20 marzo 2020 A’ la guerre comme a’ la guerre

Attenzione alle parole.
Chi usa la parola guerra per combattere l’infezione da coronarovirus intende (e)semplificare una precisa strategia militare.
Se si accetta di combattere una guerra, anche se subita, si accetta una logica che sottende costi pesanti e possibili benefici.
Innanzitutto si accetta di veder morire una parte della popolazione ed è preferibile che i sacrificati siano la parte più debole e fragile e meno produttiva, inadatta a sostenere l’impegno dei combattenti, magari impegnando risorse indispensabili a sostenere lo sforzo bellico.
La guerra non va contrastata, ma va combattuta fino in fondo, anche se dura e spietata, perché è in gioco la sovranità e gli interessi di una nazione.
Sul piano culturale va accettata la dimensione tragica della storia, rifiutando ogni logica pacifista e compromissoria, pena il disfattismo e l’indebolimento delle difese e anche per questo non è prevista alcuna misura di restrizione della libertà individuale e la vita quotidiana deve proseguire senza discontinuità.
E’ il modello che è sembrato prevalere, almeno in una fase iniziale, in Gran Bretagna, forse anche in Germania e forse anche in Francia.
Non si contrasta il contagio da coronavirus, anzi lo si favorisce per garantire una diffusa e rapida immunizzazione, si curano i malati, nei limiti delle possibilità del servizio sanitario nazionale, e si accetta di sacrificare una quota della popolazione, più o meno ampia a seconda del numero di posti disponibili in terapia intensiva, preferibilmente anziana e/o già malata, la cui scomparsa non compromette la funzionalità del sistema economico-produttivo, alleviando i costi del sistema pensionistico e dell’assistenza sociale e sanitaria, almeno nel medio periodo.
A questo modello se ne è contrapposto e si contrappone un altro, basato invece sul contenimento del contagio per salvare tutti i salvabili, con provvedimenti emergenziali di “distanziamento sociale”, con l’applicazione di misure severissime di restrizione delle libertà personali e con costi economici devastanti. La “conditio sine qua non” è l’efficienza di un servizio sanitario nazionale, il suo eventuale potenziamento con accanto misure statali di sostegno ai ceti produttivi, una forte coesione sociale e una decisa legittimazione dello Stato.

I due modelli si sono inizialmente contrapposti, mentre oggi il dilagare della pandemia da coronavirus, la estrema contagiosità del virus e la difficoltà di far accettare costi umani elevati sta facendo prevalere una logica meno militare e più sociale. Lo stesso contenimento dei costi economici nel modello “militare”, con possibili conquiste significative di quote di mercato sul lungo periodo, rischia di essere vanificato dall’indebolimento della coesione sociale della popolazione, impoverita socialmente e culturalmente.
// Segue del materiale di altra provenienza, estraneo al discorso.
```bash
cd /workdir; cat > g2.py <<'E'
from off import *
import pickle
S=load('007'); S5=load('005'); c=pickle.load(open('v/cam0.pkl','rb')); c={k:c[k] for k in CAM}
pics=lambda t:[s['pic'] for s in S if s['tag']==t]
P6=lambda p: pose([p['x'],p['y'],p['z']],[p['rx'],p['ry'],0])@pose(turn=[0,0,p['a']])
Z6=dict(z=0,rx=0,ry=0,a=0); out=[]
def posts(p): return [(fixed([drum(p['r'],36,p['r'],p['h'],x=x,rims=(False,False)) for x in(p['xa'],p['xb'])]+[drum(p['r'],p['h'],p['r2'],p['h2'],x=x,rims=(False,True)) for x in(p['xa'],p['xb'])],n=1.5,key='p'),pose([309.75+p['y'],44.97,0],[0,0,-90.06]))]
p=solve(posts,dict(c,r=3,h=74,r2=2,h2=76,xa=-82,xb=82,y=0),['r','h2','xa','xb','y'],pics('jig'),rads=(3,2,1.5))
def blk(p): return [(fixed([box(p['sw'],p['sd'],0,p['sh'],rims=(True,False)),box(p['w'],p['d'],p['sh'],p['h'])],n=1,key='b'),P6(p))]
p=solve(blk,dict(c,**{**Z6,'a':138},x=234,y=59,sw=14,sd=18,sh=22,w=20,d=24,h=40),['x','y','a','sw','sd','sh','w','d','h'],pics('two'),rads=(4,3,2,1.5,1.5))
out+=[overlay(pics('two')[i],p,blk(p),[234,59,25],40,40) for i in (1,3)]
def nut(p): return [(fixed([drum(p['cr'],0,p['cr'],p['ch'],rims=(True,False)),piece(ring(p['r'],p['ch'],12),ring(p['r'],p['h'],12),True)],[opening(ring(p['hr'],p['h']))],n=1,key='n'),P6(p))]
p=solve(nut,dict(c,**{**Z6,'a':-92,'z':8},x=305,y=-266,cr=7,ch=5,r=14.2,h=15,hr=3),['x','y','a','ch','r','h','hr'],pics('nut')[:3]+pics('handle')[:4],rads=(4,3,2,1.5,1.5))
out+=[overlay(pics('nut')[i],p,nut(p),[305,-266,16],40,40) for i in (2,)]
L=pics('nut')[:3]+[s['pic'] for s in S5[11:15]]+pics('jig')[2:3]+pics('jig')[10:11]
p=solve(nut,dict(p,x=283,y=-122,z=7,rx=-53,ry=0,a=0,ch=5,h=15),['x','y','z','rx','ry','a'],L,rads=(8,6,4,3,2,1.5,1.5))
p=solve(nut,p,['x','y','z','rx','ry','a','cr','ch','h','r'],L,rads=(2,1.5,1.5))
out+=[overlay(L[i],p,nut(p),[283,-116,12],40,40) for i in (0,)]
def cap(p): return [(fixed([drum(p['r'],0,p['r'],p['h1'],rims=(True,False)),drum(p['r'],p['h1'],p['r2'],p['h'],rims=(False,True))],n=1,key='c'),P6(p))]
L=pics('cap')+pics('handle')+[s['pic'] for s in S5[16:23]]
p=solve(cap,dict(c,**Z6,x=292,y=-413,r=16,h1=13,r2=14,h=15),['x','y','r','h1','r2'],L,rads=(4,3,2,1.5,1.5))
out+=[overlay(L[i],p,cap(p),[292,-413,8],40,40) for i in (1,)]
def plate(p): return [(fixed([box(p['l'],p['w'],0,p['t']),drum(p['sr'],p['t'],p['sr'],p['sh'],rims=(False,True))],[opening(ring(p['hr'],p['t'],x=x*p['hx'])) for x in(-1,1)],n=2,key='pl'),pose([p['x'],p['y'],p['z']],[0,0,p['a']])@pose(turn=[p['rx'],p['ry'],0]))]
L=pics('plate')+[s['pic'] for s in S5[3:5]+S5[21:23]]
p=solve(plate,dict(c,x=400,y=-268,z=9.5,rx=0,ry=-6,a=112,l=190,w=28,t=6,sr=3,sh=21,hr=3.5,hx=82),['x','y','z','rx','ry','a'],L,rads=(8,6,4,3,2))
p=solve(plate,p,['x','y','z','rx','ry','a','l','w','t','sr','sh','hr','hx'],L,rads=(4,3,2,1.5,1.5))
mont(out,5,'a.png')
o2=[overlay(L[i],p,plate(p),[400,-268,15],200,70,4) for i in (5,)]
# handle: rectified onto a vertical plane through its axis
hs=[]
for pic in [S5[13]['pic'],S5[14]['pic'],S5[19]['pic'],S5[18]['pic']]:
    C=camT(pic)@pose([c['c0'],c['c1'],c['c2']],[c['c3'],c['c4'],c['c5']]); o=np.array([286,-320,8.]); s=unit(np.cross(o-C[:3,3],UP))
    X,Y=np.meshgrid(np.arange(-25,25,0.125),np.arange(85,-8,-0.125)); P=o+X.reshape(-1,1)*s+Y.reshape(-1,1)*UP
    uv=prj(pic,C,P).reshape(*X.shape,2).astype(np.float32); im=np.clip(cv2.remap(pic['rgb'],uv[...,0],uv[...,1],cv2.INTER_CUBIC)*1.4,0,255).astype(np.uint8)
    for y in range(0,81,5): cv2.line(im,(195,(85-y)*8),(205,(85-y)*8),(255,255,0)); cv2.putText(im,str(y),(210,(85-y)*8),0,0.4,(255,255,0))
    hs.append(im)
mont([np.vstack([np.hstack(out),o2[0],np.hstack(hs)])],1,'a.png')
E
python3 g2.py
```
Forse sta anche prevalendo una logica di futura “coesistenza pacifica” con il virus, reso contenibile e contendibile da misure ancora non disponibili, come farmaci e vaccini e da una “immunità di gregge” che necessita anch’essa di tempi lunghi. Rimarranno forse a sostegno le misure igieniche individuali sin qui fortemente raccomandate, un governo centrale in grado di esercitare autorevolmente una funzione di indirizzo e di coordinamento, una socialità che non si confonde con una promiscuità confusa e indistinta. Il vero antidoto sarà comunque una notevolissima capacità di decisione politica.